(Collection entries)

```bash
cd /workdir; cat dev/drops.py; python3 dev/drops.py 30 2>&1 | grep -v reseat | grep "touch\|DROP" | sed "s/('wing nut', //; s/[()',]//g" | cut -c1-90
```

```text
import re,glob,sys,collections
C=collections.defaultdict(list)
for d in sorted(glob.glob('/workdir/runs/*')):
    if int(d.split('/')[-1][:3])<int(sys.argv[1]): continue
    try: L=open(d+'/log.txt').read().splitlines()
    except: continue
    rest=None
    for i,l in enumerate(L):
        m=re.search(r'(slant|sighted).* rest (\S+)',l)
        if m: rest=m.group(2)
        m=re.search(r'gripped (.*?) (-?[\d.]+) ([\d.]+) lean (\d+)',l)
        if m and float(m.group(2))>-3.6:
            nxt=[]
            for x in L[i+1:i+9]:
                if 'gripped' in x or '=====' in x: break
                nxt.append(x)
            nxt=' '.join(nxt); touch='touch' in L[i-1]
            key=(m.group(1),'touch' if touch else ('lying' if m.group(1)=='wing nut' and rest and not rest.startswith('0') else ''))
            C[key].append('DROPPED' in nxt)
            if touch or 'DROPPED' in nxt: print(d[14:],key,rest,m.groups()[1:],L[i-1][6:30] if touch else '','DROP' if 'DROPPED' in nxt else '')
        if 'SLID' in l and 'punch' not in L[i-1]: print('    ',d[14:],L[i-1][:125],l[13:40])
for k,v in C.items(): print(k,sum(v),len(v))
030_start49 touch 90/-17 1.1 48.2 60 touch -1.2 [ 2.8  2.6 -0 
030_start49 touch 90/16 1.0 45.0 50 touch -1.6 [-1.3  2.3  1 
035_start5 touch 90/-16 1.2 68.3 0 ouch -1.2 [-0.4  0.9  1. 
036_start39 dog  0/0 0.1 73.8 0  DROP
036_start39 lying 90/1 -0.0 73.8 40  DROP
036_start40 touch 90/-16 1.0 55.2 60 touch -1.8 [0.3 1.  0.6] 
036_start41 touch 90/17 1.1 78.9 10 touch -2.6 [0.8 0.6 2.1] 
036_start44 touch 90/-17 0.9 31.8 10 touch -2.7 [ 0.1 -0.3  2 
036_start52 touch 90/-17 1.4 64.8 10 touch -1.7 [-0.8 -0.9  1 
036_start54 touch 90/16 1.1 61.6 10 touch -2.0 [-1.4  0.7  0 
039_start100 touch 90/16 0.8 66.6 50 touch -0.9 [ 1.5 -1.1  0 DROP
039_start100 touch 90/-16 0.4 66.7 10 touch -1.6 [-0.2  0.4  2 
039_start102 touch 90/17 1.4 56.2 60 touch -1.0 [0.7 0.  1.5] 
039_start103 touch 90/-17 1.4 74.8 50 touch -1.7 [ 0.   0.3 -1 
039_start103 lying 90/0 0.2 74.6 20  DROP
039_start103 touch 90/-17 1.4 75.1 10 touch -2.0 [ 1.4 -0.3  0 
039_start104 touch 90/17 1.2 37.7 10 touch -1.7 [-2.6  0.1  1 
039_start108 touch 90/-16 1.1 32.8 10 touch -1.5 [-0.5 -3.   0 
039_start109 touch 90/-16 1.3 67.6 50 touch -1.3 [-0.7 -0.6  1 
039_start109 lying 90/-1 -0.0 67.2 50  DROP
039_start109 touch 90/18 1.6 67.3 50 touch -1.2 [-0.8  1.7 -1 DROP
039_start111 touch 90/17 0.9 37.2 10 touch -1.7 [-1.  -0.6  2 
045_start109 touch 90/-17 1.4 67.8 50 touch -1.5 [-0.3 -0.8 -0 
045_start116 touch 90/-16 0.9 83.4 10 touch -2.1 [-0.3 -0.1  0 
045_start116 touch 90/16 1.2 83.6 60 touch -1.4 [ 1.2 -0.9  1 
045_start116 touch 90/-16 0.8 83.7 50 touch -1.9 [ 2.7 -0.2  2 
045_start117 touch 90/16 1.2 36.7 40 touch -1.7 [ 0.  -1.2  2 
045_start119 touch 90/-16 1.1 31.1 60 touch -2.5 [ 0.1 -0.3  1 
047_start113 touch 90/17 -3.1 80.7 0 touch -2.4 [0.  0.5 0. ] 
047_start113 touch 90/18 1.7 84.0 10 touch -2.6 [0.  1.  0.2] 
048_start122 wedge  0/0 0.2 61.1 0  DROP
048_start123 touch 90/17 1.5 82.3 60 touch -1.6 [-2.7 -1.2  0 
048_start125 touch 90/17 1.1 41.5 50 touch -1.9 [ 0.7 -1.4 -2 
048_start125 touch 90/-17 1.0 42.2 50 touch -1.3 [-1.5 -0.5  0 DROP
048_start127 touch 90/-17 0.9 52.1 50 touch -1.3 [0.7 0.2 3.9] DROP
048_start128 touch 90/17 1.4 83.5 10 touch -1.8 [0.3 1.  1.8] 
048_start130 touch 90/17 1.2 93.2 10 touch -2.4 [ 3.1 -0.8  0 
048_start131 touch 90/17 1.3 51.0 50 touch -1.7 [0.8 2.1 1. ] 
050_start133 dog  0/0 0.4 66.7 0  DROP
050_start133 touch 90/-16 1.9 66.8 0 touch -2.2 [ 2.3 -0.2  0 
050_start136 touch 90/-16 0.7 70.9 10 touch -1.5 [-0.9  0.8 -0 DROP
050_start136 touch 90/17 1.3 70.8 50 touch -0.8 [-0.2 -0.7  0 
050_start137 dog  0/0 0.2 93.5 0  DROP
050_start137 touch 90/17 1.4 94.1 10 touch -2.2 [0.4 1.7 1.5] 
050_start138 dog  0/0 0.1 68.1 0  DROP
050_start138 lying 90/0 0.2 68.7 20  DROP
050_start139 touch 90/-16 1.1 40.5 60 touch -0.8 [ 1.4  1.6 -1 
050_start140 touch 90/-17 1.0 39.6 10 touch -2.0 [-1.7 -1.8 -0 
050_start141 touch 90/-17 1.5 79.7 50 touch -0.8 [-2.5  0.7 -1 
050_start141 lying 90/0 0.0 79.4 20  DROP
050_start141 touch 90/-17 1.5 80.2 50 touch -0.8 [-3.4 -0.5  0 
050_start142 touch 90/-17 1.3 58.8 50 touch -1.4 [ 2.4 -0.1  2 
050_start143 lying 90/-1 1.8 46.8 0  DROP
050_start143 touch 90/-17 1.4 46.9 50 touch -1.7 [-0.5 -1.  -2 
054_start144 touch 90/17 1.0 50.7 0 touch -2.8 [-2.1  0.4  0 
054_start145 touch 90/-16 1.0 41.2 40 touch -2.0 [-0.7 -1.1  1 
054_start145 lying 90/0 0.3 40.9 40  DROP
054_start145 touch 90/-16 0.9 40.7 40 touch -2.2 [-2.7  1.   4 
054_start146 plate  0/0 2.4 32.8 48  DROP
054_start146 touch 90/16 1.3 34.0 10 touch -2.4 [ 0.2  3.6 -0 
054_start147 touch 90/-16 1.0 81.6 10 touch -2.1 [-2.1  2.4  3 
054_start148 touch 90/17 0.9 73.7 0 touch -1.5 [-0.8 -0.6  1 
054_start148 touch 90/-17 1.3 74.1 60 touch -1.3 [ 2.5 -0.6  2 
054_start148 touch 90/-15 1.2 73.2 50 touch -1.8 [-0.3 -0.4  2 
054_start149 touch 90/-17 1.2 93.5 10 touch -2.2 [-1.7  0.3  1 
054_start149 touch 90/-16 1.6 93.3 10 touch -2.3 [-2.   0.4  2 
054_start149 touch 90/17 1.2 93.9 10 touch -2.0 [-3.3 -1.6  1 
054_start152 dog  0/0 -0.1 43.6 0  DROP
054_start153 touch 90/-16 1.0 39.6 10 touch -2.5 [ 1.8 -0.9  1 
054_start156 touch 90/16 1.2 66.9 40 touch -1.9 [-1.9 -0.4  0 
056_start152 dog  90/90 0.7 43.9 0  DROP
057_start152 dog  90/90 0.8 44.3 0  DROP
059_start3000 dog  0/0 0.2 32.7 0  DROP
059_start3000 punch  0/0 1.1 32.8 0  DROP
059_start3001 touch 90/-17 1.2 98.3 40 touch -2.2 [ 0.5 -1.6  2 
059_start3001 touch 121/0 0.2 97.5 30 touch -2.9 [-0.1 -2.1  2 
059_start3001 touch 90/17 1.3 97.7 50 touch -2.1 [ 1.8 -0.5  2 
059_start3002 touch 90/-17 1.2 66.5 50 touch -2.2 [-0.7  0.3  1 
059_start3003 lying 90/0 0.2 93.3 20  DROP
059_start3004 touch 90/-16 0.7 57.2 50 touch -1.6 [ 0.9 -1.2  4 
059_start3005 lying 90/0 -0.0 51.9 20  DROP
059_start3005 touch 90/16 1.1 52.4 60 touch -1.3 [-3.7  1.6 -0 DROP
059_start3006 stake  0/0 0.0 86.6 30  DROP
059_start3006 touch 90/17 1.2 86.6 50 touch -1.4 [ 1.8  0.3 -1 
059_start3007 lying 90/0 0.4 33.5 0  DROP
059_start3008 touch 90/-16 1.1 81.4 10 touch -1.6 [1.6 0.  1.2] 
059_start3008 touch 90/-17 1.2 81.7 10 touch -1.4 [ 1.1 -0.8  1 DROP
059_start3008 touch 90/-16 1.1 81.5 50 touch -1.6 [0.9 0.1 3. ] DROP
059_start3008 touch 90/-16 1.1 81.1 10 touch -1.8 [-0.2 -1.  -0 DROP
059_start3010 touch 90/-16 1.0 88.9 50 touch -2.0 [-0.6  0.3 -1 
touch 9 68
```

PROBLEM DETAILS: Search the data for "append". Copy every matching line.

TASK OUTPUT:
                nxt.append(x)
            C[key].append('DROPPED' in nxt)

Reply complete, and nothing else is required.